По толпе пронёсся стон. Даже Сибиряк, как я заметил, отшатнулся. И не только для того, чтобы кровь не попала на одежду, но и в почтении и страхе перед многократно превосходившей его жестокостью.
«Тангароа!» - мысленно взмолился я. – «Тангароа, бог битв и смертей, услышь своего верного сына и помоги мне! Тангароа!»
Я вздрогнул всем телом, когда вдруг пришёл ответ.
«Оеха?»
Я едва слышал чужой голос в своей голове и попытался, как можно скорее ввести полинезийского бога в суть происходивших вокруг событий. Понимая, что в чужой Линии он мог рассмотреть окружающий мир только при помощи моих глаз, повернул голову в сторону полинезийцев.
«Каду?» - в голосе Тангароа я услышал гнев и ярость.
«Помоги мне, Тангароа», - со всей искренностью обратился я к нему.
«Оеха… Что-то мешает мне… Древняя печать, заклятие Древних, которую я не могу взломать».
Каду тем временем переместился ко мне поближе.
При его приближении Саня Царёв хотел вскочить. Я видел, что желал он только одного – добраться до татуированного человека. Будь он свободен, немедленно бы вцепился в горло убийцы, но его порыв сдержали многочисленные помощники кровожадной троицы.
Полинезиец вновь издал ни на что не похожий грозный рык:
- Оао! – взмахнул дубинкой и обрушил её на голову моего друга.

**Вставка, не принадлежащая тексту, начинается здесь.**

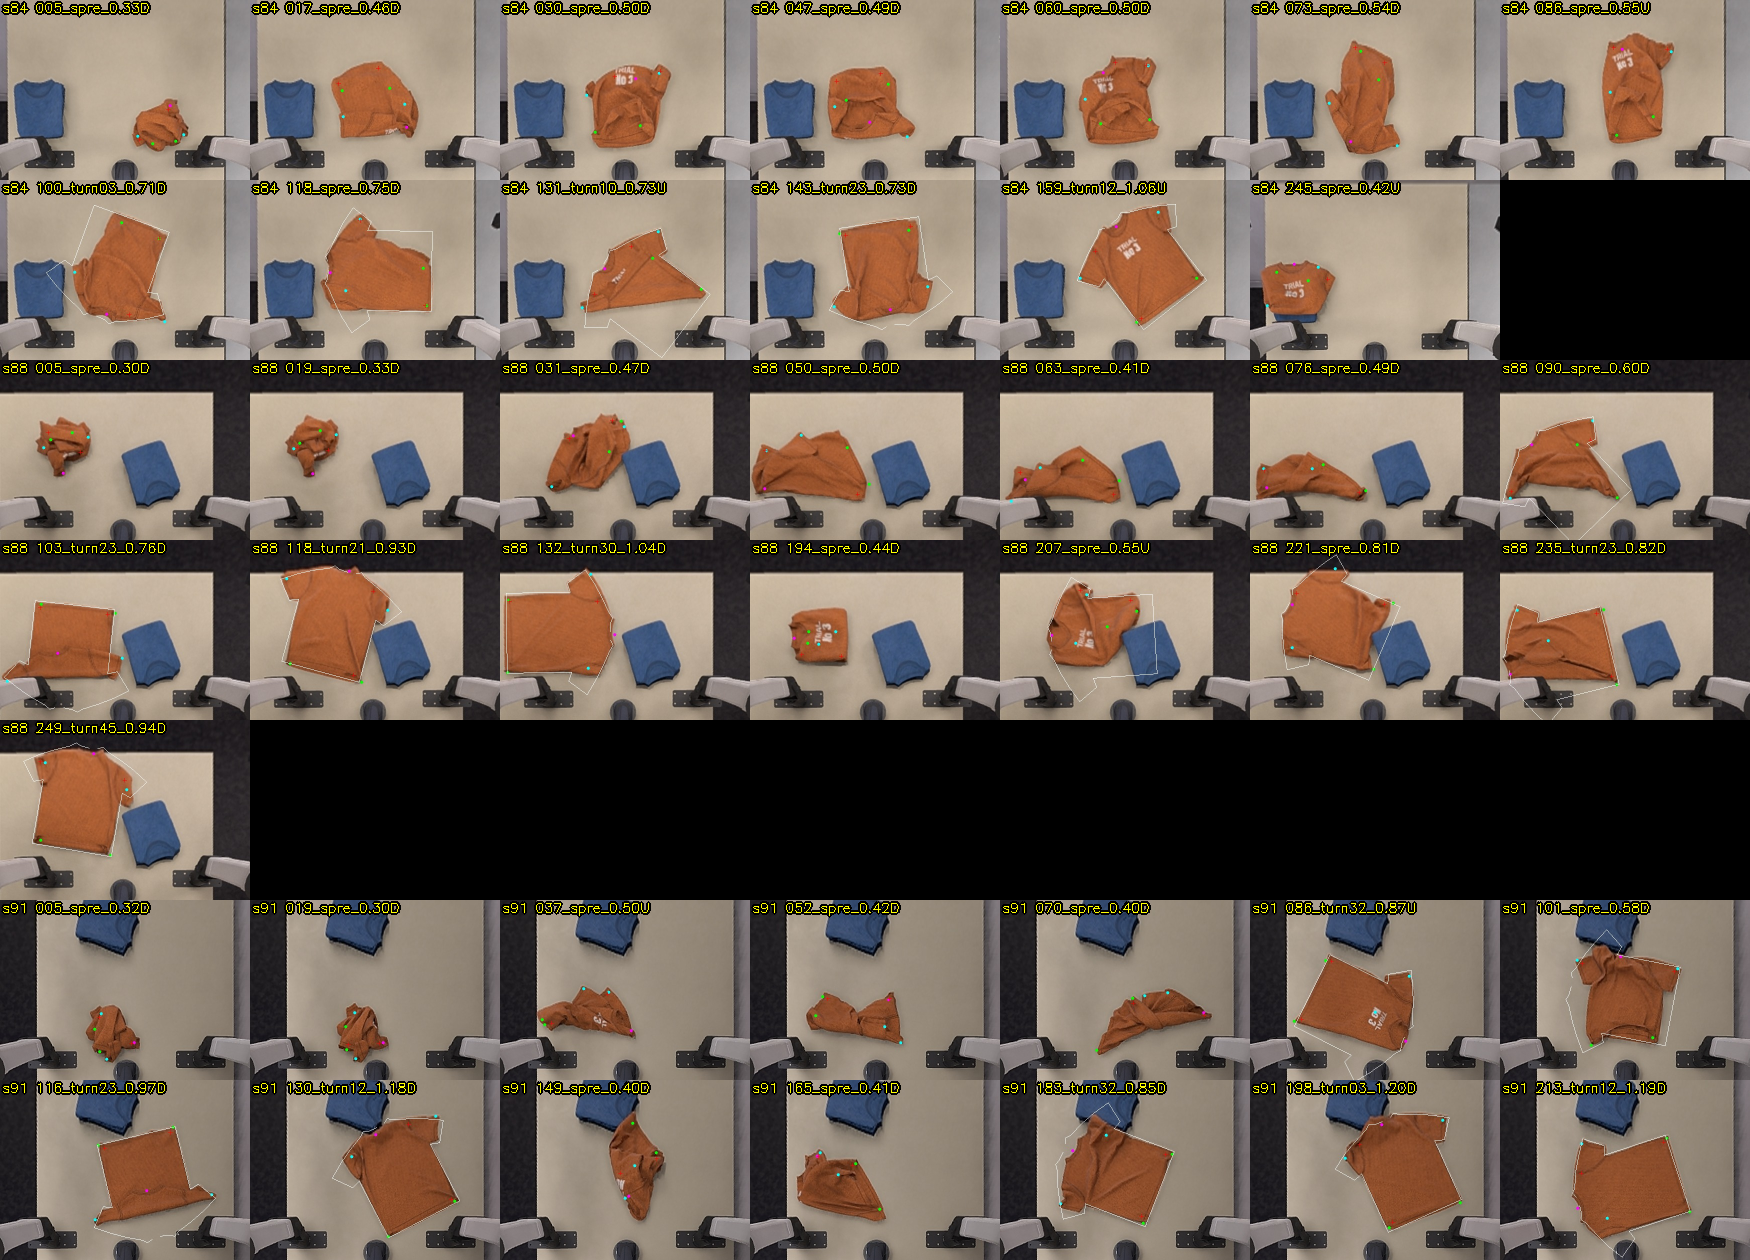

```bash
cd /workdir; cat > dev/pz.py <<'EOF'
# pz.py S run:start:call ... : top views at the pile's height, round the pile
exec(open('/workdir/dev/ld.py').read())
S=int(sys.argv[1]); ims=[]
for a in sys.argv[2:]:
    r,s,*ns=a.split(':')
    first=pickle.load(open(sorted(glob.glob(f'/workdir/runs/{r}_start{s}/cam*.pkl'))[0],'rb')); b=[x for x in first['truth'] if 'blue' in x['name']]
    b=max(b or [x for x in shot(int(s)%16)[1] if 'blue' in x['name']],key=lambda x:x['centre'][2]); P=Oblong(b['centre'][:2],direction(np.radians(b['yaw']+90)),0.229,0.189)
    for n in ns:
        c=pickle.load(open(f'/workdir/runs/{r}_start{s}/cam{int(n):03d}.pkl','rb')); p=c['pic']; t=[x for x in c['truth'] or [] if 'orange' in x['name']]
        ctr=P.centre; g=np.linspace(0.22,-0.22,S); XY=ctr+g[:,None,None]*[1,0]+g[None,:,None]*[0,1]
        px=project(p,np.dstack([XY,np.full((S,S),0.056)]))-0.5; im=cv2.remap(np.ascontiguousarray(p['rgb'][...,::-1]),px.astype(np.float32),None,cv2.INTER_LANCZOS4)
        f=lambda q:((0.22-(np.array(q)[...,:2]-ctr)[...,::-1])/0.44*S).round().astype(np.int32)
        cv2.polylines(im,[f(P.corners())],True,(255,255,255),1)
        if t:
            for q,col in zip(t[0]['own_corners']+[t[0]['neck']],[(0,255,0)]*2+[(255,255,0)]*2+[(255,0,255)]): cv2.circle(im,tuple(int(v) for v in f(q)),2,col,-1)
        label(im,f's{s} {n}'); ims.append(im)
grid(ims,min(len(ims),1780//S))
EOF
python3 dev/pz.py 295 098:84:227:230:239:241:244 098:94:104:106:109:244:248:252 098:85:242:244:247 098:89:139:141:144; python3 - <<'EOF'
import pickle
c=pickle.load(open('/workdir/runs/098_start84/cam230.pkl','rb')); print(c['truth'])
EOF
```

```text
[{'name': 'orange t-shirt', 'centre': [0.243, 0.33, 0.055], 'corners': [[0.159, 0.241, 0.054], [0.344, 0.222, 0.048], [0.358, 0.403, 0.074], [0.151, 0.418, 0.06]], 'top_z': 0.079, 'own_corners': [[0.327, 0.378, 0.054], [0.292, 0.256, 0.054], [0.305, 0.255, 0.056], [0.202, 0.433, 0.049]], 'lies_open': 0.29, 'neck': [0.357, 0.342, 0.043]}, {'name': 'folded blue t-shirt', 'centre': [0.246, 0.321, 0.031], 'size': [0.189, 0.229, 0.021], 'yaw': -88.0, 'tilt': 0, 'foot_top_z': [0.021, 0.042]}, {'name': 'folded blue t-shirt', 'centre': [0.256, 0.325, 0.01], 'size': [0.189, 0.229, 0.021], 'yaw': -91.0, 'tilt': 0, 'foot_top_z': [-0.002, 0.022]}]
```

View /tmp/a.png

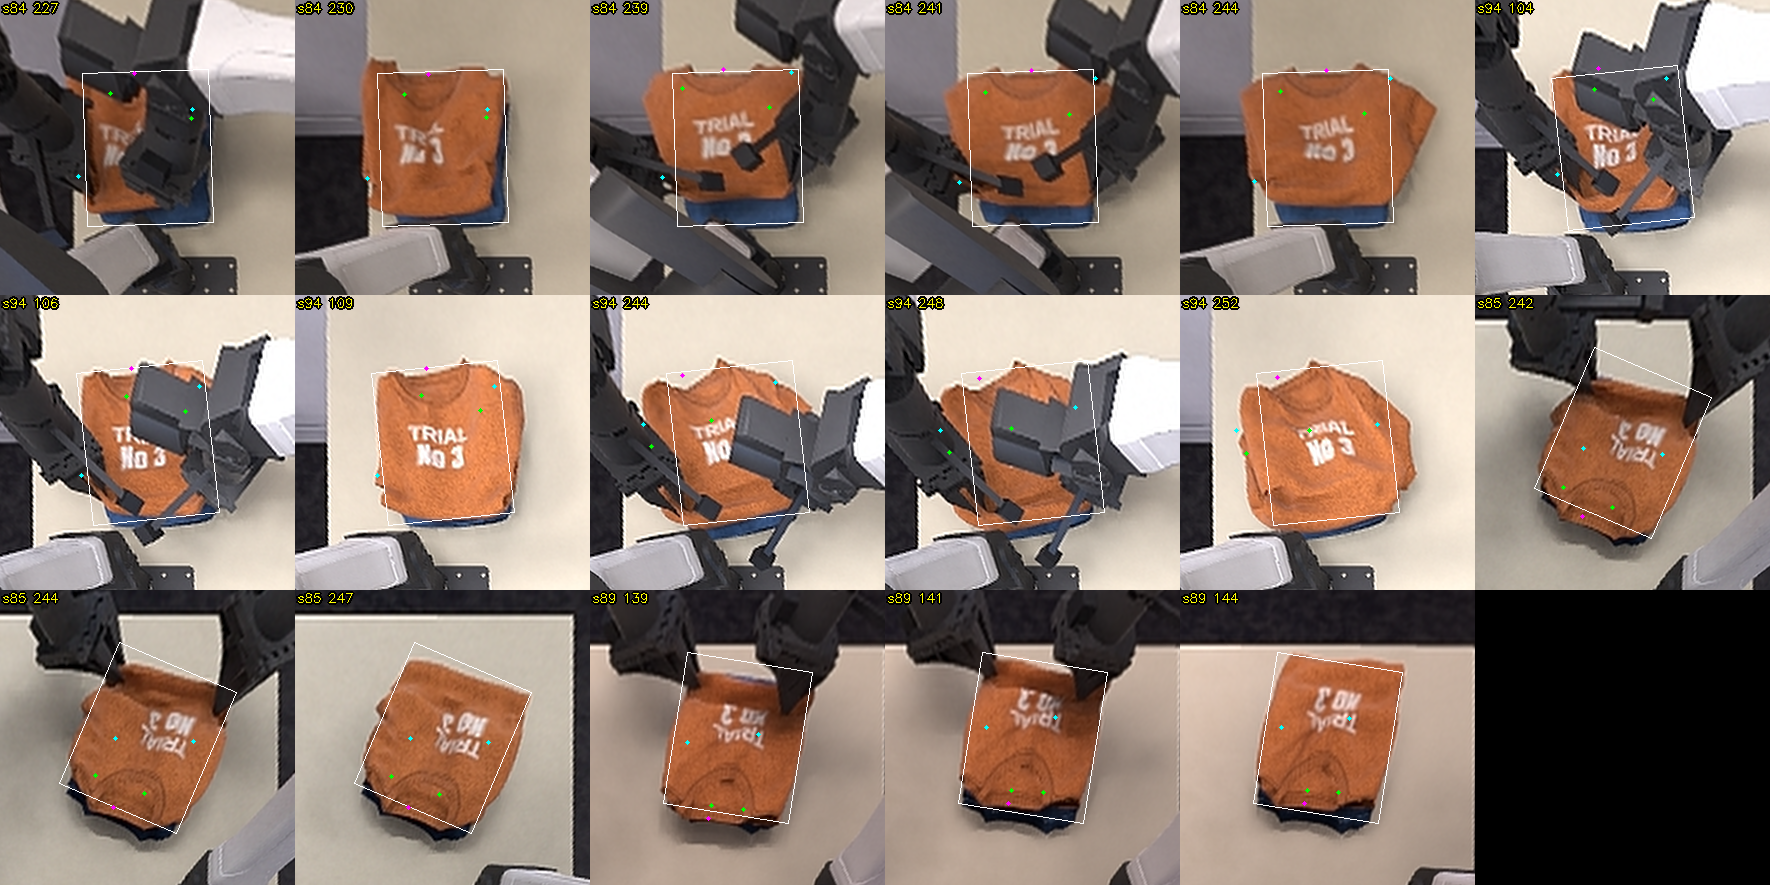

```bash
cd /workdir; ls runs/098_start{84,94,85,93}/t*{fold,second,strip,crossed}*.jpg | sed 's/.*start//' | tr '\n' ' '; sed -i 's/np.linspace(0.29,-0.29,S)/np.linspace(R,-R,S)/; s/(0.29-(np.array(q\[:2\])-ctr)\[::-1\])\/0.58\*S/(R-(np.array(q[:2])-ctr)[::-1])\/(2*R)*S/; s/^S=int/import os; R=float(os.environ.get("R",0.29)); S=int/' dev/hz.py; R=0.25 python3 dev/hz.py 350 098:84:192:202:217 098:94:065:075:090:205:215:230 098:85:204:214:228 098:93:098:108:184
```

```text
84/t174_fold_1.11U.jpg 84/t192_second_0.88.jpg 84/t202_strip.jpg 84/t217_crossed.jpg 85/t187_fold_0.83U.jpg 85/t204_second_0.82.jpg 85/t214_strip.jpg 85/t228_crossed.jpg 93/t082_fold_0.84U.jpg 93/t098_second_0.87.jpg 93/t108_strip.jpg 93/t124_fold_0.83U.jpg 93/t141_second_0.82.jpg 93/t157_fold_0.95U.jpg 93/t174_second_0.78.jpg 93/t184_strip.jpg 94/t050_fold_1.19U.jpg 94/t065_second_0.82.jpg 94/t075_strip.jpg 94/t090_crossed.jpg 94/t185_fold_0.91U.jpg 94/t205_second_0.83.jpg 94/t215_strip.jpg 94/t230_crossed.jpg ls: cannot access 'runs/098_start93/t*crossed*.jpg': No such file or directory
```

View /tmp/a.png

Рядом при виде и запахе крови восторженно заревел Отои:
- Оао!
К моему удивлению несколько голосов сзади, из толпы поддержали его. Кому-то кровавое представление нравилось, кого-то оно, похоже, заводило. Самые первобытные инстинкты проснулись среди цивилизованных людей, смывая тонкий слой тысячелетиями выработанных правил совместного сожительства и привитого гуманизма.
«Я помогу тебе, Оеха, но помогу по-другому», - снова издалека пришёл ко мне голос Тангароа, который я слышал в окружавшем бедламе совсем один. – «Я дам тебе силы. Такие силы, о которых ты и понятия не имеешь. Переброшу сколько смогу толику своих возможностей тебе»
Обрызганный кровью полуголый дикарь остановился напротив меня:
- Освободите его! – распорядился он на русском с ярко выраженным гортанным акцентом.
Руки, удерживавшие меня в униженном положении, вдруг перестали давить. Я выпрямился, гордо подняв голову.
- Освободите его, - как зверь оскалился Каду.
Чьи-то пальцы торопливо расплели узлы на верёвках, что удерживали вывернутые назад руки. Затем верёвки упали за спиной. Я невольно поднял их к лицу. На кистях остались глубокие следы от пут, которые, принялись быстро исчезать.
- Оеха, Оеха, слабенький человечешко, возомнивший себя равным богам. Неужели ты, смертный, думал, что боги позволят тебе изменить порядок вещей? Вот и настал твой последний час и скоро Миру приготовит из твоего сердца и лёгких мне изысканное угощение.